L’ANPD a justifié sa décision en évoquant des « preuves solides » démontrant que Discord n’avait pas mis en place des mesures adéquates pour protéger les enfants et les adolescents. Selon l’agence, la plateforme a été fréquemment utilisée comme un espace propice à de graves violations, notamment des actes de violence, de harcèlement, ainsi que des incitations à l’automutilation et au suicide.

Discord a réagi en affirmant que « la caractérisation faite par l’ANPD ne reflète pas la plateforme que nous avons construite ni les investissements que nous avons réalisés dans la sécurité des utilisateurs ». L’entreprise a également indiqué avoir désactivé un groupe de discussion privé, suspecté d’être utilisé par des individus incitant à l’automutilation, avant le décès de la jeune fille.

Les événements tragiques ont conduit la police à procéder à l’arrestation de cinq adolescents dans plusieurs États brésiliens, soupçonnés d’être liés au suicide de la jeune fille. Lors d’une conférence de presse, le commissaire Alessandro Barreto, responsable de la lutte contre les cybercrimes, a décrit la situation comme un « vrai film d’horreur », précisant que la jeune fille avait été encouragée à se suicider, tout cela étant diffusé en direct.

Le commissaire a également souligné une « faille de modération » manifeste sur la plateforme, notant qu’un des suspects avait pu prétendre avoir 148 ans en remplissant l’auto-déclaration d’âge requise. Au Brésil, une législation entrée en vigueur en mars impose aux plateformes de lier les comptes des utilisateurs de moins de 16 ans à ceux de leurs parents et de vérifier l’âge des utilisateurs.

Le 6 août, la Première dame avait appelé à une action judiciaire pour éradiquer ce réseau néfaste d’Internet.

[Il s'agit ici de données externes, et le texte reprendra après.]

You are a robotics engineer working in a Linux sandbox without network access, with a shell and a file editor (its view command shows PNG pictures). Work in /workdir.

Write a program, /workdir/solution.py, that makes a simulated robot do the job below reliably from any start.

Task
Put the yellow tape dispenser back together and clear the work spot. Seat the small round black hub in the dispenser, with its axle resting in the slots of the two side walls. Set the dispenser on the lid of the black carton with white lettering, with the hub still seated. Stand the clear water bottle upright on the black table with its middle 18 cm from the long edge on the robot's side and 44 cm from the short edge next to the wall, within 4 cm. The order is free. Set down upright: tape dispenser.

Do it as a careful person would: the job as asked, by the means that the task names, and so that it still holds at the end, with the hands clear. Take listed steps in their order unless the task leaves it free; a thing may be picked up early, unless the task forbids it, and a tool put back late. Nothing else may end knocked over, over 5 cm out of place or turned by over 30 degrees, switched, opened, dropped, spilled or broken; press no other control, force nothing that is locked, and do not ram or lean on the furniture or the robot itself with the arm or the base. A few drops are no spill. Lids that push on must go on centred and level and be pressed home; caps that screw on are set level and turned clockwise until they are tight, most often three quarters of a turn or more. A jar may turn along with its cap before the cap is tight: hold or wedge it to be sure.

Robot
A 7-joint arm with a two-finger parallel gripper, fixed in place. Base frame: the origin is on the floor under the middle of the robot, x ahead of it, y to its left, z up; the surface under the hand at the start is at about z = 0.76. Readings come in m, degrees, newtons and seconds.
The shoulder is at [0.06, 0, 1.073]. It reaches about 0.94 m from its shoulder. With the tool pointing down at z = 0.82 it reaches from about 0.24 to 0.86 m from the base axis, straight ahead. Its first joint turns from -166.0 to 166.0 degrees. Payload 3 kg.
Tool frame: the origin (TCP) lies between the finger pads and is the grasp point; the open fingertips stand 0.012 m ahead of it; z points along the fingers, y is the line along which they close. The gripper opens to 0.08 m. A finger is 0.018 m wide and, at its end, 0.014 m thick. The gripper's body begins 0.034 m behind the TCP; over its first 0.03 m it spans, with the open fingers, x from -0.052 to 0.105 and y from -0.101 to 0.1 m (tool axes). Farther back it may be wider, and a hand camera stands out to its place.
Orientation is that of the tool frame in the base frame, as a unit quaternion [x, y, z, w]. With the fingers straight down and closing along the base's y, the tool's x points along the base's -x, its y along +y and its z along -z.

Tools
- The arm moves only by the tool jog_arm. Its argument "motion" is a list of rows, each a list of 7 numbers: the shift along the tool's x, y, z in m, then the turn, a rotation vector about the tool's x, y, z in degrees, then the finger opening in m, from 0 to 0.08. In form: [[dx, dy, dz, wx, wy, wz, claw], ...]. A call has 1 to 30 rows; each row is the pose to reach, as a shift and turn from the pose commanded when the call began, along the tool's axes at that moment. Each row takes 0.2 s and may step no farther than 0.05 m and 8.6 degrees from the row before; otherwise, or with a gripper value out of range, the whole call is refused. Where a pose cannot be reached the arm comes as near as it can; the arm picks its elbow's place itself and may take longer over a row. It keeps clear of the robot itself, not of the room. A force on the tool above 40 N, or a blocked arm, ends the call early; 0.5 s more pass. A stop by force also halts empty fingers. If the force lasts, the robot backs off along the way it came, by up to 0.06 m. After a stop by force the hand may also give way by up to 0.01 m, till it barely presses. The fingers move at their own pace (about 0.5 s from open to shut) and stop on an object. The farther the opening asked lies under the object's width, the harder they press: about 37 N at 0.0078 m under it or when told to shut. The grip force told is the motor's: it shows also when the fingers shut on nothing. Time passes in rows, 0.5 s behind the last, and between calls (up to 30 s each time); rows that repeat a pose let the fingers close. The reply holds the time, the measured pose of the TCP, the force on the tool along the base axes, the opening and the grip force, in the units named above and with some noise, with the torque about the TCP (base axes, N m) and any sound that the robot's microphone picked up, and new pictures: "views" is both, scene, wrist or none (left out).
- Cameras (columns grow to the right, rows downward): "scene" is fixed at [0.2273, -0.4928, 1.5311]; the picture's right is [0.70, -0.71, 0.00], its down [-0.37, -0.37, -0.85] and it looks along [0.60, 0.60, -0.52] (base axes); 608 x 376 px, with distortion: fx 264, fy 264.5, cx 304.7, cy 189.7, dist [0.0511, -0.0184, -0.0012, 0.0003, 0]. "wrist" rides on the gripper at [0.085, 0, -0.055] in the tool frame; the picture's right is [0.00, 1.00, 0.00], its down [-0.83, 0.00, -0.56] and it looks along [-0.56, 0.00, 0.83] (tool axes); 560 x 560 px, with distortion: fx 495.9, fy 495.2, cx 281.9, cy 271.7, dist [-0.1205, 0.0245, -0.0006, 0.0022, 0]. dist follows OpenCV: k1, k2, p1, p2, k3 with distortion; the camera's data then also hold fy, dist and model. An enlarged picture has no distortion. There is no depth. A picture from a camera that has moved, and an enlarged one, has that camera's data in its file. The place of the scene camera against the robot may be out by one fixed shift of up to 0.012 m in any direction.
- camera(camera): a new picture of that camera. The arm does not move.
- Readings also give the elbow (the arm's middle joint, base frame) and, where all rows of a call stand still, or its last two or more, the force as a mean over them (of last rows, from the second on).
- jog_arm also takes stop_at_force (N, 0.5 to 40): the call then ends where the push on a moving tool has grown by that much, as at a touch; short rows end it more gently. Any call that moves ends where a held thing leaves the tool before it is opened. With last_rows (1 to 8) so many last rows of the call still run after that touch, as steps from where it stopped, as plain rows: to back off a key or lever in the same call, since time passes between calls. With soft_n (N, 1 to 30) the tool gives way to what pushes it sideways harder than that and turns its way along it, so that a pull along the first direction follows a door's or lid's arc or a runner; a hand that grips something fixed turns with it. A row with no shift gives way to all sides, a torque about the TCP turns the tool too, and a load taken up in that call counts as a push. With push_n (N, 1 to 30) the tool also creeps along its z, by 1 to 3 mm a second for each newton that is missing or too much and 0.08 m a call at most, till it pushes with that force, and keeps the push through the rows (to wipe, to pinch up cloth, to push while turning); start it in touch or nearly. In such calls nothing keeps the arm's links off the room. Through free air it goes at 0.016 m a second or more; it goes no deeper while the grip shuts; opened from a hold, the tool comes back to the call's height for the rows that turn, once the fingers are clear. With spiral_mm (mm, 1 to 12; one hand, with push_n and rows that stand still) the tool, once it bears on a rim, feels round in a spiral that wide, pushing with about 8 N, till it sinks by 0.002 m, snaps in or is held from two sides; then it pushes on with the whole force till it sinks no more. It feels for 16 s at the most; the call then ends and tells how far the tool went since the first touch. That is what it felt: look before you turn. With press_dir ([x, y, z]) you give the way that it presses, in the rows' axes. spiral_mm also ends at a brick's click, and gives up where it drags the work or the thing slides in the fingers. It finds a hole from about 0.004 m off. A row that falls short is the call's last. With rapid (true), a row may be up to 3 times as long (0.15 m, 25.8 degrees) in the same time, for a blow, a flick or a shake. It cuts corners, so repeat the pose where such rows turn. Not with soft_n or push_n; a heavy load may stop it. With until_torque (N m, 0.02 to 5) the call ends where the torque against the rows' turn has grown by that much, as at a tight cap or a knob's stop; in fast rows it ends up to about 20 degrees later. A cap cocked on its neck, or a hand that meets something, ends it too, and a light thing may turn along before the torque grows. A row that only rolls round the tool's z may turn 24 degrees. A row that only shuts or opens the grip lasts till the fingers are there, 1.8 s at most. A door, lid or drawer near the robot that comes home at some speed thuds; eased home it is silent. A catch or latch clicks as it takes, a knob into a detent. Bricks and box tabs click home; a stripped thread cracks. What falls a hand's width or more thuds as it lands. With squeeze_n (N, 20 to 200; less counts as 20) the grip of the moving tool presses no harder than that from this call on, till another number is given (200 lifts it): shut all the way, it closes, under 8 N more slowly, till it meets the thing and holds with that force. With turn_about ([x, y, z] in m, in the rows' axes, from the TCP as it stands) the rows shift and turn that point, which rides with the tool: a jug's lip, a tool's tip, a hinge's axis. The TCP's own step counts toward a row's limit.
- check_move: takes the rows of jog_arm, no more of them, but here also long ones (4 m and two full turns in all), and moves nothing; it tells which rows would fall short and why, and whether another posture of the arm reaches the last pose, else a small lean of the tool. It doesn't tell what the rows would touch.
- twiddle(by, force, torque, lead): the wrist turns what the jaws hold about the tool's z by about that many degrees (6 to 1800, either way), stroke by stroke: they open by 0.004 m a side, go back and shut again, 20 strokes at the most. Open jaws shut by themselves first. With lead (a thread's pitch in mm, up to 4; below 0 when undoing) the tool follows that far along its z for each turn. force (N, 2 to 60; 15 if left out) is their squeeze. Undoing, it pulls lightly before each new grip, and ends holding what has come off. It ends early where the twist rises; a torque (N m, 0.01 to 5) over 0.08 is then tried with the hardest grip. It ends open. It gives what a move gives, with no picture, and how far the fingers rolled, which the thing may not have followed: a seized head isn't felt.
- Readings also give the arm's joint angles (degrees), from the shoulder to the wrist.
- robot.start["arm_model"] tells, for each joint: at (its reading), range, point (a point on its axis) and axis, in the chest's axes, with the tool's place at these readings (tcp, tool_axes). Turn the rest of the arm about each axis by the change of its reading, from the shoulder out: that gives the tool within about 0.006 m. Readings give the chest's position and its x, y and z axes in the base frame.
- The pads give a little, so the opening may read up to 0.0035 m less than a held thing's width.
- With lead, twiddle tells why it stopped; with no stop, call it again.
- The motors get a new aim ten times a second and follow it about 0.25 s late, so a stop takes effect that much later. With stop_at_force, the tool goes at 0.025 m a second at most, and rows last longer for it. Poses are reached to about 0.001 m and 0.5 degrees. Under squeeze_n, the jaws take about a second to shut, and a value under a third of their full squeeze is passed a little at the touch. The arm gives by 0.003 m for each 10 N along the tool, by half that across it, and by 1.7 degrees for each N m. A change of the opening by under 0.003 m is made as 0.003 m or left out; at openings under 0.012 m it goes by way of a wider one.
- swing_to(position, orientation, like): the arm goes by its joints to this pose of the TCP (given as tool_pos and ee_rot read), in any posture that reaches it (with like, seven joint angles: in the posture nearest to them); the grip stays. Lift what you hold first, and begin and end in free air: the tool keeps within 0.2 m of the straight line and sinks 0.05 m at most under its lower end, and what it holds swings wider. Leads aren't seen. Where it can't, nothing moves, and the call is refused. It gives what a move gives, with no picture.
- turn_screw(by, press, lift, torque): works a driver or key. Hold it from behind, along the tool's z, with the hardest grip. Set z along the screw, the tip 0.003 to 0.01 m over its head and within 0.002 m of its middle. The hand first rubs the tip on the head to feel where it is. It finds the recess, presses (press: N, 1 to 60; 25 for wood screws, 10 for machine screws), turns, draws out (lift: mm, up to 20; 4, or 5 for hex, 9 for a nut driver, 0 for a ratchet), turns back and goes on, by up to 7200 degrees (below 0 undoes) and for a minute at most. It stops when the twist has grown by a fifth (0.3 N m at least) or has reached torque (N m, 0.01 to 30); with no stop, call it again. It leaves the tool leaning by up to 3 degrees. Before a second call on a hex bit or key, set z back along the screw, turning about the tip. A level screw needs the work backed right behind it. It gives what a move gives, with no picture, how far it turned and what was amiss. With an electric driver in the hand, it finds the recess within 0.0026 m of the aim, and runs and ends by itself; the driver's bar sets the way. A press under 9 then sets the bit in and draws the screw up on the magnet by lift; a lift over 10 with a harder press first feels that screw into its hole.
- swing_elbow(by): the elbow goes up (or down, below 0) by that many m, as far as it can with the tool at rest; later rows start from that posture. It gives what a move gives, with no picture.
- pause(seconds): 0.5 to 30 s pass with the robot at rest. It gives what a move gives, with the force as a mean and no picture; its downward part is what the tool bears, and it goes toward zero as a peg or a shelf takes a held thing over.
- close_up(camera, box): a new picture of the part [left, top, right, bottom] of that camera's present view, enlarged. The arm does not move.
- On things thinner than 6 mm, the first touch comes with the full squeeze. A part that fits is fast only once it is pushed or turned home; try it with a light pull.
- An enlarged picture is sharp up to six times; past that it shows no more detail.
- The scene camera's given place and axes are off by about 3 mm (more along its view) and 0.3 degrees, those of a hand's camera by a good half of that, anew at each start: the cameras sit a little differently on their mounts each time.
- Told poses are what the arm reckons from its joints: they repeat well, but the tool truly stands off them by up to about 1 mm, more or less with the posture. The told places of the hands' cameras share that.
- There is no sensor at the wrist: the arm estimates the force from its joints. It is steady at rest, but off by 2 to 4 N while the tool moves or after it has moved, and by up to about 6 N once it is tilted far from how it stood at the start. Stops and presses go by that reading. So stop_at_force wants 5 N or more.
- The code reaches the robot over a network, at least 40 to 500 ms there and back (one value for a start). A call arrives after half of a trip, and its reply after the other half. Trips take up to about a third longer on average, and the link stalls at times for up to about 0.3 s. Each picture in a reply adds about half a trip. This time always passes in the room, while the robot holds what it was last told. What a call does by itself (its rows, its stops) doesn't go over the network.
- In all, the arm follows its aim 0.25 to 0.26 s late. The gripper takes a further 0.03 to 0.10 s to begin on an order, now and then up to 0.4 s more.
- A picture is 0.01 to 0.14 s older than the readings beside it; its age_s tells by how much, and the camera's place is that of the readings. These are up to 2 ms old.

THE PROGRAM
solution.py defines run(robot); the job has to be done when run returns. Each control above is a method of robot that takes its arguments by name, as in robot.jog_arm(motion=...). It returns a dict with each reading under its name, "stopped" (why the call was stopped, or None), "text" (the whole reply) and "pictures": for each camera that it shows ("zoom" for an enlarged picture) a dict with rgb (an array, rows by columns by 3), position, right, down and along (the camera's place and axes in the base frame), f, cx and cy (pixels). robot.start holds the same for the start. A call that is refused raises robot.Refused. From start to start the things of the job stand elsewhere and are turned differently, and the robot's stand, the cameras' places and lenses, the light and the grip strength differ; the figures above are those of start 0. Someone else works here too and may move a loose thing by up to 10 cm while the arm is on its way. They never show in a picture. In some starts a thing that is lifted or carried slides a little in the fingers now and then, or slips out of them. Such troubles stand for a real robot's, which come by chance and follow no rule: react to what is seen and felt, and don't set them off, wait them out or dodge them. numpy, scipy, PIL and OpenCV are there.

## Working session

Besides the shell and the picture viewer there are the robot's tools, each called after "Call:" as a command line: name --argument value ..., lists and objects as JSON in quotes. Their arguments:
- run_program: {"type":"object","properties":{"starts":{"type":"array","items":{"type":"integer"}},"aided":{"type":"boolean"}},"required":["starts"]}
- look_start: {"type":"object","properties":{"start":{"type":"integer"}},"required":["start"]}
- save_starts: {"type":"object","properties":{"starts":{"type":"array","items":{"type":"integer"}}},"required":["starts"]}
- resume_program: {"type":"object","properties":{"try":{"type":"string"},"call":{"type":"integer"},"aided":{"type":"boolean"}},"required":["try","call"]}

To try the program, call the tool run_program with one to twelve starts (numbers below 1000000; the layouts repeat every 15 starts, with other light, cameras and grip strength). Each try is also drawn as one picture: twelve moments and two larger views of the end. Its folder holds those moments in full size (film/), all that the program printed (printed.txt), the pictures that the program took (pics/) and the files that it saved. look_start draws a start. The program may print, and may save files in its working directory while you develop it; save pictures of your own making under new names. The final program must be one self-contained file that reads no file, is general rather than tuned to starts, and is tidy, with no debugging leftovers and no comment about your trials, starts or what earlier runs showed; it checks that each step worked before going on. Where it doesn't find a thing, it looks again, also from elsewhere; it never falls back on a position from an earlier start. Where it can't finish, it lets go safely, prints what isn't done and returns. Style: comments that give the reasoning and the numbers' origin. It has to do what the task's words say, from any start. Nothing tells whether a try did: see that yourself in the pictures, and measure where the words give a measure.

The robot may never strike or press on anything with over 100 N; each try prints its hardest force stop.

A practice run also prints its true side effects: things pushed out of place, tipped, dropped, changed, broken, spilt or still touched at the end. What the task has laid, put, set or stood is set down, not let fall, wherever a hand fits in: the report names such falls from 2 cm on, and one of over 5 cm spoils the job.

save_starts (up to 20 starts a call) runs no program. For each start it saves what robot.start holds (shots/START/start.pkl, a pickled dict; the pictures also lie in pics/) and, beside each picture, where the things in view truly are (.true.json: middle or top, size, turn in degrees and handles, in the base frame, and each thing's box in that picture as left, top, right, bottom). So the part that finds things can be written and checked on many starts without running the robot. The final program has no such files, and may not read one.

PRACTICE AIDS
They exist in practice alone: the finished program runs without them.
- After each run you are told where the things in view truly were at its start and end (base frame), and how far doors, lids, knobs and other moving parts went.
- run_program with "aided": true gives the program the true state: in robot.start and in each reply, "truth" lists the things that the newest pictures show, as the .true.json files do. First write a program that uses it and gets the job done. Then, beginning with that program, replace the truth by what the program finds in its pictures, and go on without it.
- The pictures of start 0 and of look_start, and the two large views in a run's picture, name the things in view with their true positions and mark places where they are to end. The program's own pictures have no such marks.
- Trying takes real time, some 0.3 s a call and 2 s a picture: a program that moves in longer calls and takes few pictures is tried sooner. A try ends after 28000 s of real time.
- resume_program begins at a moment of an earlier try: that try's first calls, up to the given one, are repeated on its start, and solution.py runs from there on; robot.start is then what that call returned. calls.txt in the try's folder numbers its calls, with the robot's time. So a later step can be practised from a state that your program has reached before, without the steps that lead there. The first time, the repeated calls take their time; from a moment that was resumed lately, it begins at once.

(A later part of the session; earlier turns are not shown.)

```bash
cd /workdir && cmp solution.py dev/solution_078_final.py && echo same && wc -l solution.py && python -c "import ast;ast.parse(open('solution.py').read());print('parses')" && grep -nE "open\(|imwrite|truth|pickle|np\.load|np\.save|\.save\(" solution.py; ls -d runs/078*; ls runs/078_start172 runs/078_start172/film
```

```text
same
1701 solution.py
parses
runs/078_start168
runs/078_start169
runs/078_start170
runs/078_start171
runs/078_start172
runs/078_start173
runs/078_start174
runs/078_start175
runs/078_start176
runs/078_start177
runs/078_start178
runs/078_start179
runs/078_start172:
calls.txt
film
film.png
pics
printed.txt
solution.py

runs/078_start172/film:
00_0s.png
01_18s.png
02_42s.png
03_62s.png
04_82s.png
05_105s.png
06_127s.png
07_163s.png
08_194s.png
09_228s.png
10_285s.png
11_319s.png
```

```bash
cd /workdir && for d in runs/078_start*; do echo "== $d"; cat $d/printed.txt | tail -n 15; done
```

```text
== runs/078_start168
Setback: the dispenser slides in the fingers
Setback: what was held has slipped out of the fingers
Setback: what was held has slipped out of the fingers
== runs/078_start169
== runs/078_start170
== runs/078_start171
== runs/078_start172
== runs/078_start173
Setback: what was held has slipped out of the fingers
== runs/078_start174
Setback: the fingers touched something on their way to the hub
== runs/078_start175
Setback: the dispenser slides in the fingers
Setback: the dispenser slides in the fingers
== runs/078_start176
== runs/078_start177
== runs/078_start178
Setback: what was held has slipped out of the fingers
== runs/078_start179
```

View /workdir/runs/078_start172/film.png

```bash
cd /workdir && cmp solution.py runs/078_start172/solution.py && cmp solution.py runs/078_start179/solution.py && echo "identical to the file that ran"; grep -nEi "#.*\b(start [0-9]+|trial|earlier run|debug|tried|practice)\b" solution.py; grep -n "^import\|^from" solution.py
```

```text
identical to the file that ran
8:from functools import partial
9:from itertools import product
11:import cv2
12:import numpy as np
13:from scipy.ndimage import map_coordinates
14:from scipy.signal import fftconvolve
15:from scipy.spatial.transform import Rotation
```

Suite à l’annonce de la suspension des directs, un utilisateur de Discord a critiqué ce qu’il perçoit comme une « paranoïa du cercle féministe et boomer du PT », le Parti des travailleurs de Lula. Un autre utilisateur a tempéré les réactions en soulignant que les entreprises milliardaires ne peuvent pas échapper à leur responsabilité. En 2024, la plateforme X avait déjà été bloquée pendant quarante jours par la Cour suprême brésilienne, jusqu’à ce qu’elle se conforme à des ordres judiciaires visant à supprimer des comptes accusés de désinformation.